Women Impacting Public Policy

Submitted to the

House Small Business Committee

Subcommittee on Contracting and Workforce

 

Contracting and the Industrial Base III:  Reverse Auctions, Verification and the SBA’s Role in Rulemaking 

 

March 19, 2015

Good morning.  Chairman Hanna, Ranking Member Meng and distinguished Members of the Subcommittee, thank you for the opportunity to testify.

My name is Amber Peebles. I am President of Athena Construction Group, Inc. a service-disabled veteran-owned, HUBZone, and woman-owned small business based in northern Virginia founded in 2003. I am a service-disabled veteran, serving eight years in the United States Marine Corps. Last year, federal contracts accounted for more than half of Athena Construction Group’s revenues. Currently, we have forty-two employees.  

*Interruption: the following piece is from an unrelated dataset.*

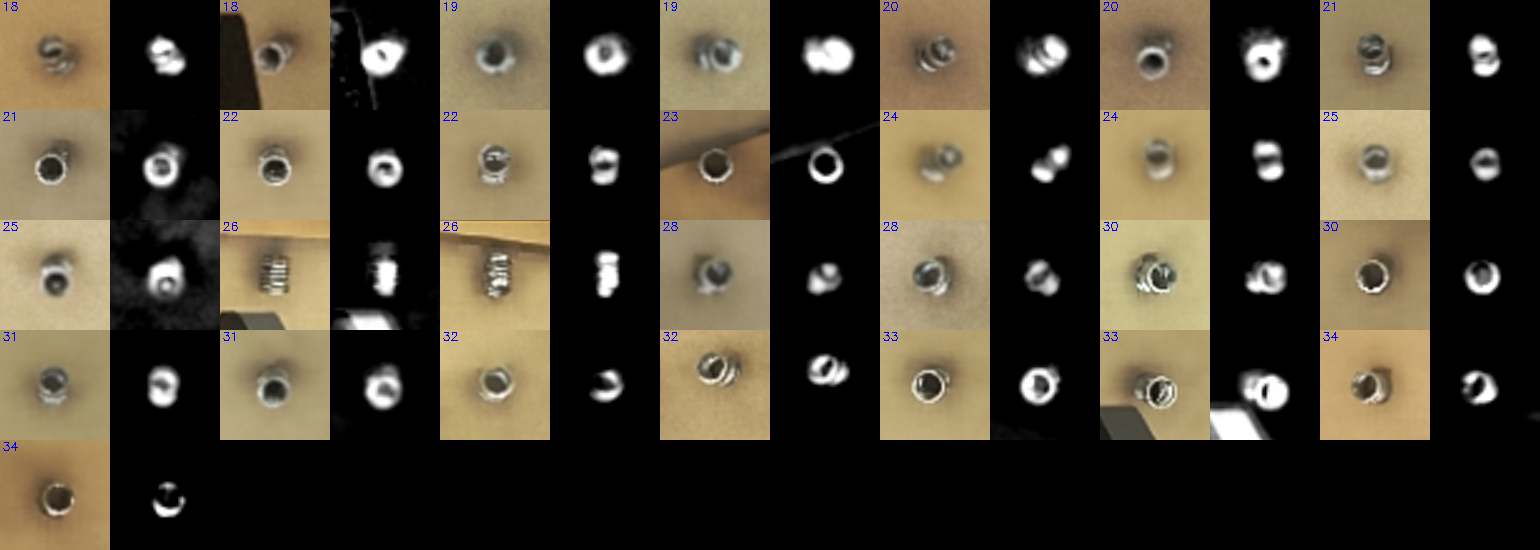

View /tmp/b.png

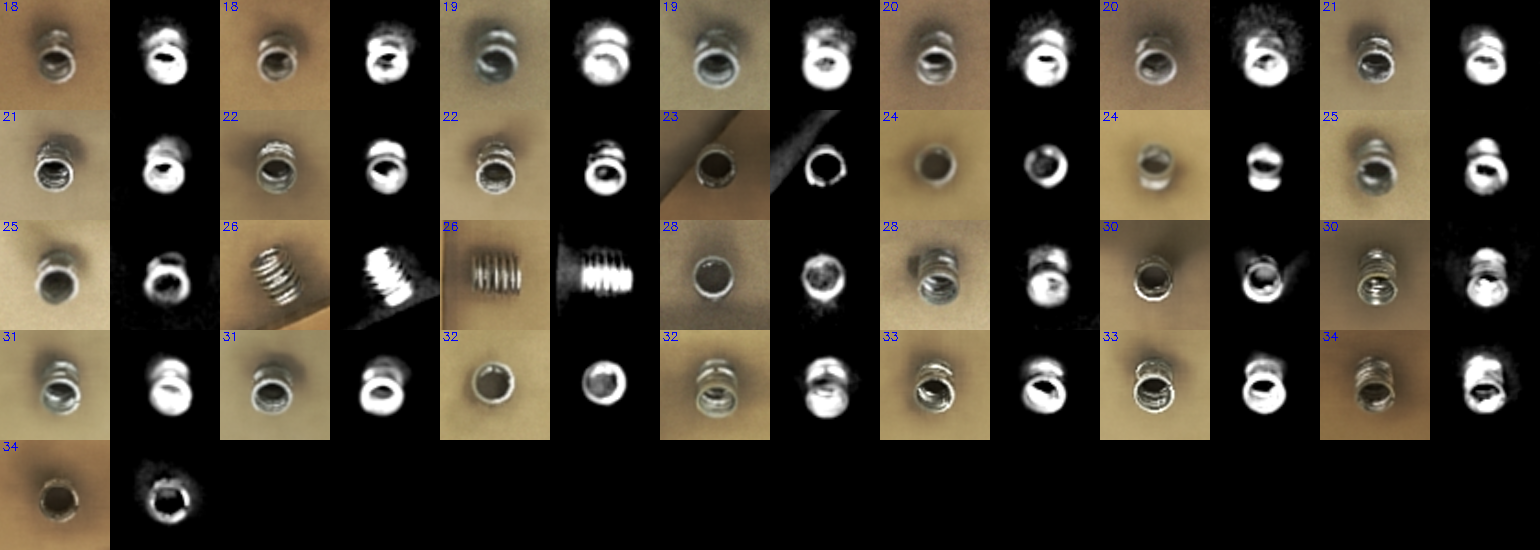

I am also here today representing Women Impacting Public Policy (WIPP) where I serve on its Executive Advisory Board. WIPP is a national nonpartisan public policy organization advocating on behalf of its coalition of 4.7 million business women including 78 business organizations. WIPP plays a key role in developing women-owned businesses into successful federal government contractors through its Give Me 5 and ChallengeHER programs.

            First, let me say thank you to the Subcommittee and staff for improving the contracting rules and regulations pertaining to small businesses.  Under your leadership, the Congress has enacted much needed changes, increasing access to federal contracts for all small businesses, but especially women. Nonetheless, these hearings make clear more can be done. This is underscored by the fact that twenty years after establishing a five percent contracting goal for women-owned small businesses, that goal has never been met. As this discussion begins, we value the Congressional direction already given on this issue in the Small Business Act (P.L.  85-536), which notes that the government should:

Insure that a fair proportion of the total purchases and contracts or subcontracts for property and services for the Government be placed with small-business enterprises…to the maximum extent practicable.[1]

 

Reverse Auctions 

While construction-related reverse auctions were the subject of a previous hearing, I would like to briefly share two experiences Athena Construction Group had with this procurement process that raise concerns:

1.     Withdrawal at close of auction. In one instance, after significant and costly preparation, an auction was closed with only seconds remaining. The contracting officer simply withdrew the requirement. While this happens occasionally in normal procurements, the additional costs for my business of a reverse auction meant that additional resources were wasted.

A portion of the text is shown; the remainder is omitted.